Derek Strickland

Personal information
- Full name: Derek Strickland
- Date of birth: 7 November 1959 (age 65)
- Place of birth: Stoneyburn, Scotland
- Position(s): Striker

Senior career*
- Years: Team / Apps / (Gls)
- 1978–1979: Rangers / 1 / (0)
- 1979–1981: Leicester City / 7 / (2)
- 1981–1982: Hearts / 1 / (0)
- 1982–1983: East Stirlingshire / 15 / (1)

Managerial career
- Whitburn
- 2012-2013: Bathgate Thistle
- 2016-2023: Armadale Thistle

= Derek Strickland =

Scottish footballer

Derek Strickland (born 7 November 1959) is a Scottish former professional footballer.

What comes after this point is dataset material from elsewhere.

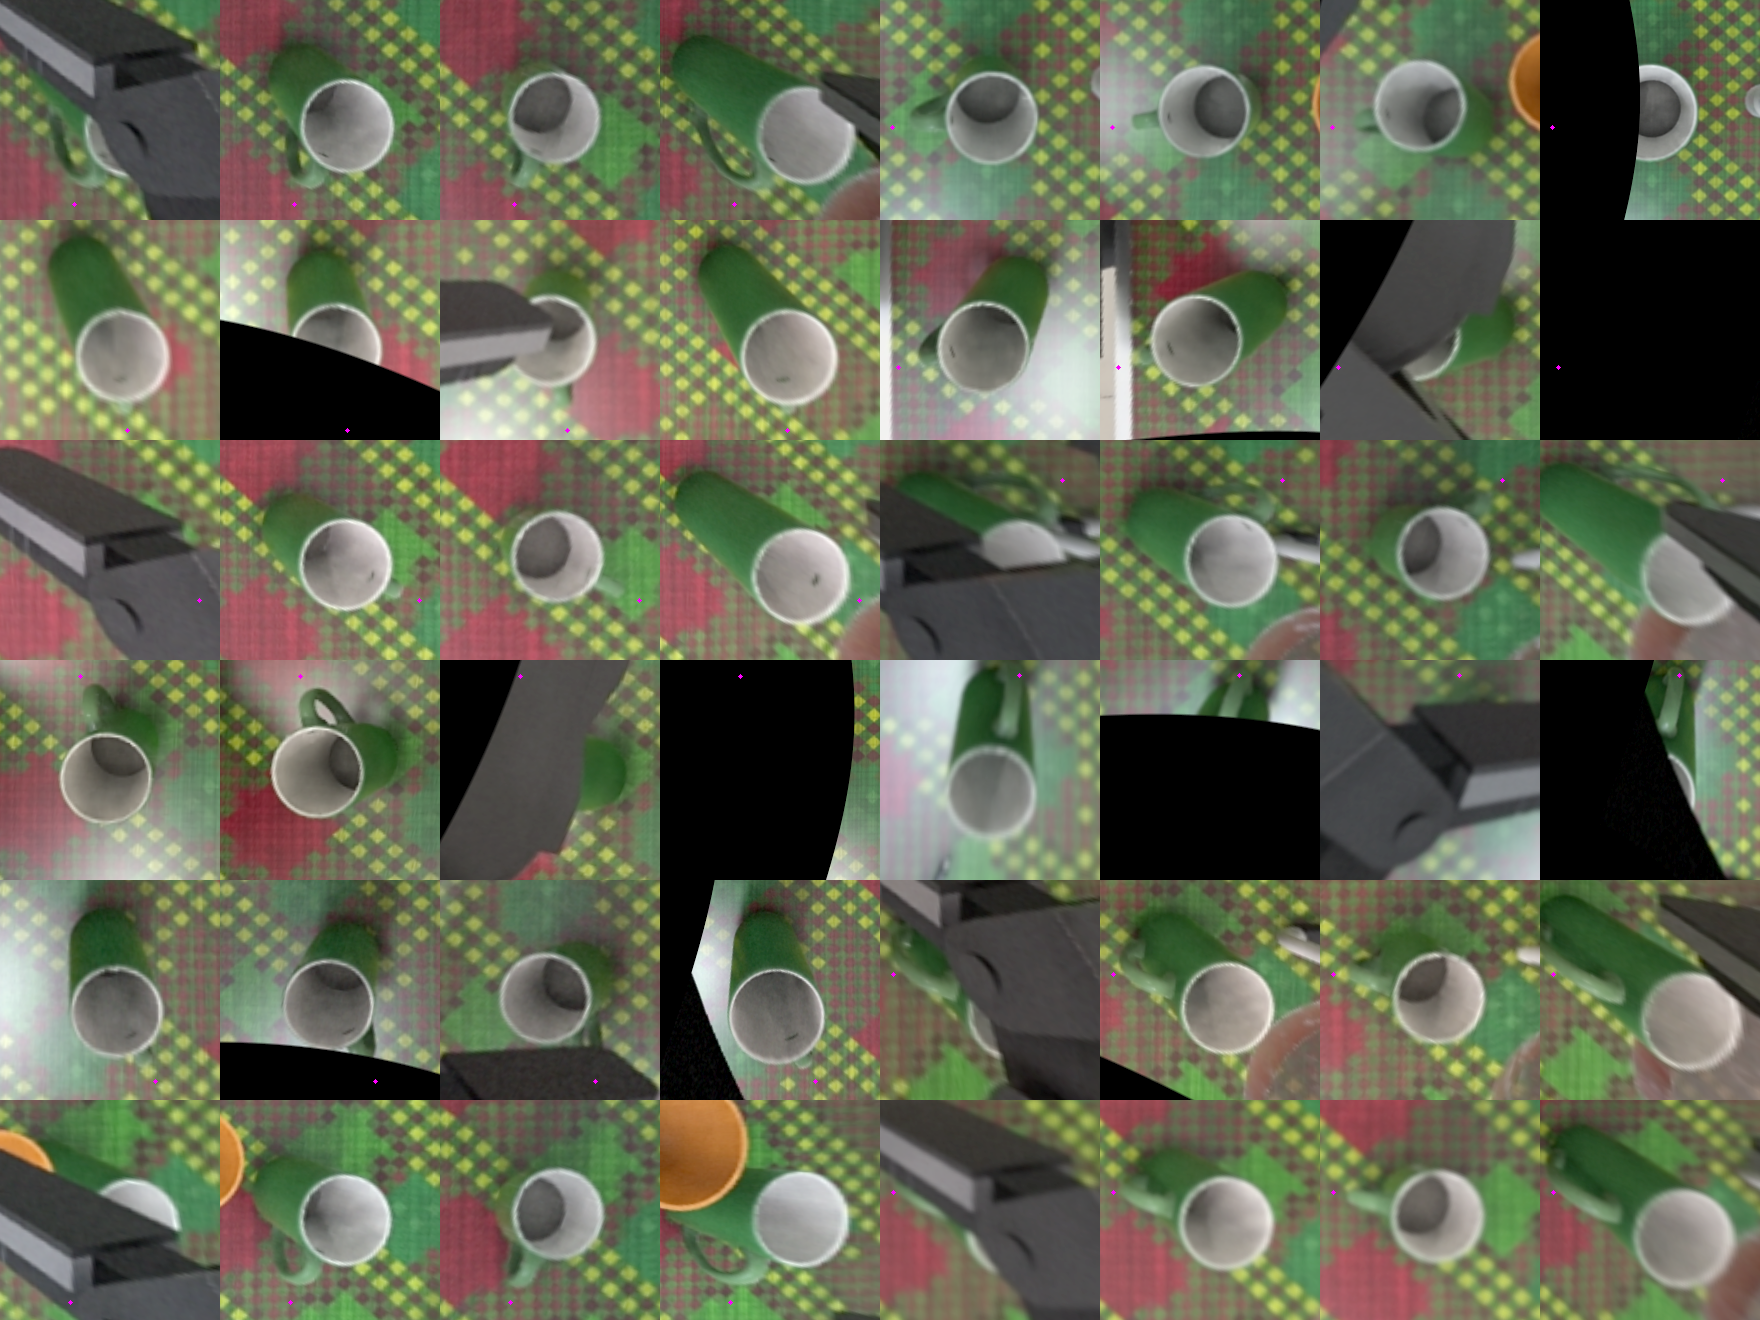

Strickland joined Rangers in 1978 and made his debut for the club on 23 August that year in a League Cup match away to Albion Rovers. His second, and final, appearance for the club came at the end of that season in a 2-1 league defeat to Hibernian. In 1979 Strickland joined Leicester City and made seven league appearances, scoring twice. He moved on to have an unsuccessful stint with Hearts then played with East Stirlingshire before leaving the senior football ranks. He later joined Stoneyburn before playing for and managing Whitburn for a number of years.

Strickland took over as manager of Bathgate Thistle in April 2012 but resigned in June 2013.

He was appointed manager of Armadale Thistle in 2016 but retired from football in 2023. His son, Colin, took over the role as manager following his retirement.